Un « environnement sûr »

Les autorités australiennes n’ignorent rien de ce qui se passe sur l’île. À plusieurs reprises, des rapports d’enquêtes menées par la Commission australienne des droits de l’Homme ou par le Sénat ont été examinés par les autorités du pays. En Avril 2015, le ministre de l’Immigration australienne, Peter Dutton, a déclaré qu’il entendait faire le nécessaire pour faire du centre de Nauru, un « environnement sûr ». Mais les violences ont continué. Pis, selon le Guardian Australia, la situation s’est détériorée et les faits de violences se sont multipliés en 2015.

Devant la quantité de preuves détenues par le journal, les autorités australiennes ont été contraintes de réagir. Mollement.
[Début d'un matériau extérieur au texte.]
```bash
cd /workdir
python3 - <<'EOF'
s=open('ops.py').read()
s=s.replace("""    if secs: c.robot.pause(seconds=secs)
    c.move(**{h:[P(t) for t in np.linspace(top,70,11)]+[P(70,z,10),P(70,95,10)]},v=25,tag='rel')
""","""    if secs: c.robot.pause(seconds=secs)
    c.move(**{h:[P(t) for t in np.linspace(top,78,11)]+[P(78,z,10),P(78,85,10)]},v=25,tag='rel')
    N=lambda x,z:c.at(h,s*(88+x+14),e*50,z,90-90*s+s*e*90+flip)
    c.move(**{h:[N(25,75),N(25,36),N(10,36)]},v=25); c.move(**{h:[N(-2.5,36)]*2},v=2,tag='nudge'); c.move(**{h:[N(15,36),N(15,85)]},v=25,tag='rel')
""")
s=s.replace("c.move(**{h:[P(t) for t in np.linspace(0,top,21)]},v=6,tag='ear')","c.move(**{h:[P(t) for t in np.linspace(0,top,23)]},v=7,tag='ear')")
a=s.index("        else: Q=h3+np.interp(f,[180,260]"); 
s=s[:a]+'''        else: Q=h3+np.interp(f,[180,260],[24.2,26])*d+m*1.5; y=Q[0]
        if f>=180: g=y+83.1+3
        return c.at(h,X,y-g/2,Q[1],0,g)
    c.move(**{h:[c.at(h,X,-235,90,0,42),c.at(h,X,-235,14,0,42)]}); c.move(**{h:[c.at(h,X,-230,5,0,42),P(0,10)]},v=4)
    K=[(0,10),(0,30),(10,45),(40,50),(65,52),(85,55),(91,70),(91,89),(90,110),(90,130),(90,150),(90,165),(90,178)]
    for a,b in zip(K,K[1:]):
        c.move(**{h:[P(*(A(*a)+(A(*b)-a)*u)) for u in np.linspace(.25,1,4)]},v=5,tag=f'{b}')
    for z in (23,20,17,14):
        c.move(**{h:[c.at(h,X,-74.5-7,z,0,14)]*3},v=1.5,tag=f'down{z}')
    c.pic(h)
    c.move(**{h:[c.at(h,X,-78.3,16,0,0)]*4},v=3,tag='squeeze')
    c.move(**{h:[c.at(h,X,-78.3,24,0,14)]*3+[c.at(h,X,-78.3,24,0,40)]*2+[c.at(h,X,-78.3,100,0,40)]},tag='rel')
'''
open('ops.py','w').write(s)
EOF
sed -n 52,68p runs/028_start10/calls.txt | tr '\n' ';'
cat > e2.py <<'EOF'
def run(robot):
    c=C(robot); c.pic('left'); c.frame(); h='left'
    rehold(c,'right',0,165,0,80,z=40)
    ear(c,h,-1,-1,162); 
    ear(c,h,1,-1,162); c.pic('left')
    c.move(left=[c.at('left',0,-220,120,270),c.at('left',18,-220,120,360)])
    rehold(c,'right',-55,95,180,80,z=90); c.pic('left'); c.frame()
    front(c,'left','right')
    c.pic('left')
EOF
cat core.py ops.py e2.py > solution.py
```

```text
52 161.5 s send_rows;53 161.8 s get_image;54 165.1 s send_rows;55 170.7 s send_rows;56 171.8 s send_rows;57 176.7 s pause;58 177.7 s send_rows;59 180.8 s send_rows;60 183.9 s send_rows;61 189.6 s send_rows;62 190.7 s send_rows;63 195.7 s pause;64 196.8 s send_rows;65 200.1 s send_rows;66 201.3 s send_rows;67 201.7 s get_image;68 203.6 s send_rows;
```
Le ministère australien de l’immigration et des frontières s’est d’abord félicité de l’existence de ces rapports, prouvant le bon fonctionnement des droits de l’Homme sur l’île. Puis il a rappelé que les documents ne contenaient, à ce stade, que des allégations non confirmées et des faits non avérés. Les autorités ont ensuite invité les réfugiés à signaler tout abus à la police de Nauru et assuré que des enquêtes seraient menées.

« Je ne suis pas sûr que cette affaire change quoi que ce soit »

« Devant l’ampleur et l’échelle des faits, il paraît tout de même difficile d’imaginer que les autorités australiennes nient les abus perpétrés dans ce camp, comme elles l’ont toujours fait jusqu’à maintenant, assure à France 24 Jean-François Dubost, responsable du programme Protection des populations à Amnesty International France. Même s’il est encore tôt pour connaître l’impact de cette affaire dans l’opinion publique australienne, on espère tout de même qu’elle fera changer les choses et notamment la politique australienne à cet égard. »

George Newhouse, professeur de droit à l’université de Macquarie et directeur du National Justice Project ne partage pas cet optimisme. « Je ne suis pas sûr que cette affaire change quoi que ce soit à la politique australienne, déplore le travailliste australien. Même si pour le moment le gouvernement de Malcolm Turnbull a grand besoin de faire oublier ce triste épisode en veillant d’urgence à ce que les femmes et les enfants soient bien traités. »

Si les révélations du Guardian Australia n’ont pas d’impact retentissant sur la politique migratoire du pays tant espéré par les ONG, elles en auront peut-être davantage en Europe. « On peut penser que certains responsables européens qui avaient l’habitude de citer l’Australie en exemple en matière de politique migratoire, comme l’Autriche, revoient désormais leur jugement », souligne Jean-François Dubost.